Q: What are the discipline areas that the FAIR principles are mostly applied in? Are they useful for health service research and outcomes research like patient reported outcomes?

Annalisa Montesanti: FAIR data principles, first published in 2016, are guidelines for good data management practice that aim to make data Findable, Accessible, Interoperable and Re-usable. Therefore, FAIR principles should be applicable to all research disciplines. 

Q: Can you give an example of when data from a HRB-funded research project should not be made accessible to others?

Annalisa Montesanti: Data that have sensitive or confidential information from patients, human participants that cannot be anonymised cannot be made open but with a specific licence could be made accessible with restrictions. However, metadata should be made open and accessible to all. Generally, this is a good question for the data steward to answer. In FAIR we say all data are accessible but only under strict and well-defined conditions (so well defined… even a computer can follow the instructions).  
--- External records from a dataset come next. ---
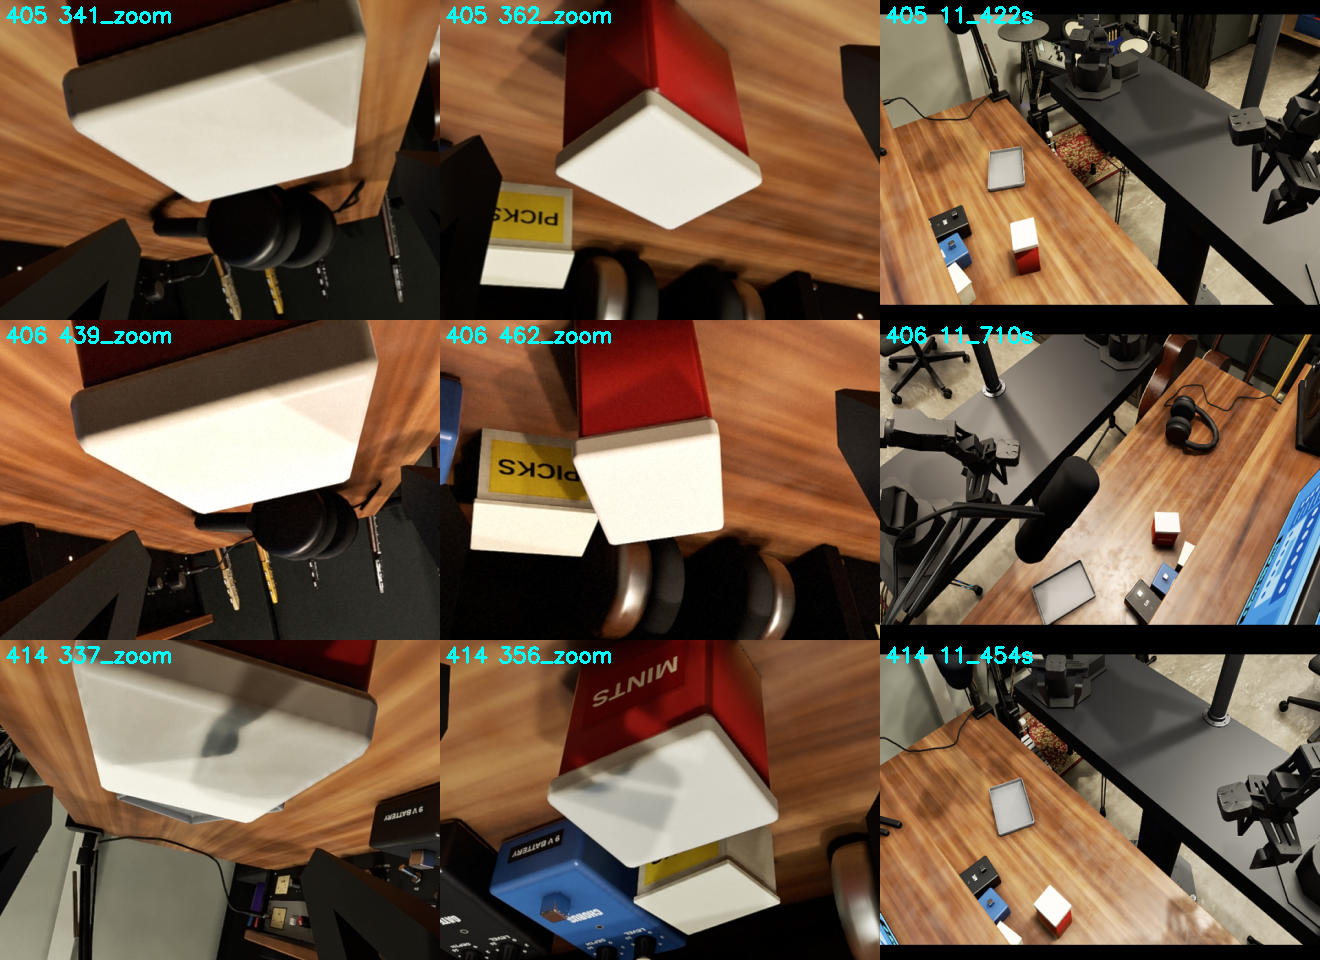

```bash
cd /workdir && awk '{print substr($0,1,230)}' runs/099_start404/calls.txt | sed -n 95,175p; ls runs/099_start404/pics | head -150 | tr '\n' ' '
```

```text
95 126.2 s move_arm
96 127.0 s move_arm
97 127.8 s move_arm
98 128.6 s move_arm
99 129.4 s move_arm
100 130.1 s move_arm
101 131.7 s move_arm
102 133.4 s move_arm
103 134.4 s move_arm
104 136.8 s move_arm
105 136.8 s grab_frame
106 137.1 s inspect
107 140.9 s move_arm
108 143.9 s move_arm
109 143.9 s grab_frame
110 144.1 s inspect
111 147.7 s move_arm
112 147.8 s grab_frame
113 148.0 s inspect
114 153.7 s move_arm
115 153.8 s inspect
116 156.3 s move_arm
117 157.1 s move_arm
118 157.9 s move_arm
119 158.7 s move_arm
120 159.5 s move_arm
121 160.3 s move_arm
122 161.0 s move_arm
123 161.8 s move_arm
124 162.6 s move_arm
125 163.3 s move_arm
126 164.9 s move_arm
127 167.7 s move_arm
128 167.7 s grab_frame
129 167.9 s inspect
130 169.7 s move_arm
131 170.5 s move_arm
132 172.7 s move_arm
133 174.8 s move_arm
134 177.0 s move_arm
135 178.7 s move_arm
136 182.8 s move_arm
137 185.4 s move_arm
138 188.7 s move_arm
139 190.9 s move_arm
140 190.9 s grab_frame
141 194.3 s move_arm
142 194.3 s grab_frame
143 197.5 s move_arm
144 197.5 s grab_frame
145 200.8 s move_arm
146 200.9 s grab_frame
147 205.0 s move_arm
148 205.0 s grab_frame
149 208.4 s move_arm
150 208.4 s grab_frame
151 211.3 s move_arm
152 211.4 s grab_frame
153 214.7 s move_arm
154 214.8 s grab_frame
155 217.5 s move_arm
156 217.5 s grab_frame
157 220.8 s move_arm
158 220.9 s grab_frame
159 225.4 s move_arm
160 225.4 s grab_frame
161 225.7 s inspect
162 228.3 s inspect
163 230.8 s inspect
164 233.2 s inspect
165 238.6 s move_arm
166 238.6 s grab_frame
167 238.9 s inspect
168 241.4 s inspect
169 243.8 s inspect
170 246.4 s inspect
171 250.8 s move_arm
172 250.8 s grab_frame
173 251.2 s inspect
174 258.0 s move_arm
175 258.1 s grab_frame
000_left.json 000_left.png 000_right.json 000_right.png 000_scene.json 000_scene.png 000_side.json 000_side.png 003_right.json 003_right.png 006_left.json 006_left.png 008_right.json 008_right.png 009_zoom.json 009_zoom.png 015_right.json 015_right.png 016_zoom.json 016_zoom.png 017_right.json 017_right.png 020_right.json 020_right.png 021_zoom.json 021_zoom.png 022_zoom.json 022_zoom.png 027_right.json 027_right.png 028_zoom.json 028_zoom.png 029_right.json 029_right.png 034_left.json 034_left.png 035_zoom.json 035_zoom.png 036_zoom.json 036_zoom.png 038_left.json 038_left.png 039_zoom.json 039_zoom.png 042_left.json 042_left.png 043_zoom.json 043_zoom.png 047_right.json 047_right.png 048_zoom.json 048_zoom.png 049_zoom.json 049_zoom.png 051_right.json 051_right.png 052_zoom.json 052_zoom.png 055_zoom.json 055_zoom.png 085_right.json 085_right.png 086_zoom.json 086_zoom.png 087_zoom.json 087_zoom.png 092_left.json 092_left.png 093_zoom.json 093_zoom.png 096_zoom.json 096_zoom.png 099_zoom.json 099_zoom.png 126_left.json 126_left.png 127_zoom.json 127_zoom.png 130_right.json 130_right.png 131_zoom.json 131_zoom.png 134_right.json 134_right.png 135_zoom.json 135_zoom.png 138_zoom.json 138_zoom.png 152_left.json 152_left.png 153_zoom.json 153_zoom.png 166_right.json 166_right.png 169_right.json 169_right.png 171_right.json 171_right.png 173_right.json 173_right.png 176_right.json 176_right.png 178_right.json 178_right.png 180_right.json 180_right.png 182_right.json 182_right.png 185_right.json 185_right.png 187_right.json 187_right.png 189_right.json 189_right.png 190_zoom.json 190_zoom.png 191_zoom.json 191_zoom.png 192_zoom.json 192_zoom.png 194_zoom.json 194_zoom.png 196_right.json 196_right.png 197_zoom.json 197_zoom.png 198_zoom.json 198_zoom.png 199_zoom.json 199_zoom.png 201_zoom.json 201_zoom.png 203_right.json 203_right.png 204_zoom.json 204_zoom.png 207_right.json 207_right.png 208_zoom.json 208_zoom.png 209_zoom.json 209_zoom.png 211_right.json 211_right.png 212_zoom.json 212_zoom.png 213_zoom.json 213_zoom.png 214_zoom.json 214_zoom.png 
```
Q: In cases where secondary data is requested from freely available national sources, should these data still be shared once the research is complete, given that data can be requested from the original source i.e. the data controller?

Annalisa Montesanti: This is a good question to be explored for the local data steward. Why not? In any case, all data sources should be identified so they can be located when needed, so there is no need to duplicate sources.   

Q: Any key tips on managing and using routinely collected healthcare data for research with the Health Research Regulations in Ireland?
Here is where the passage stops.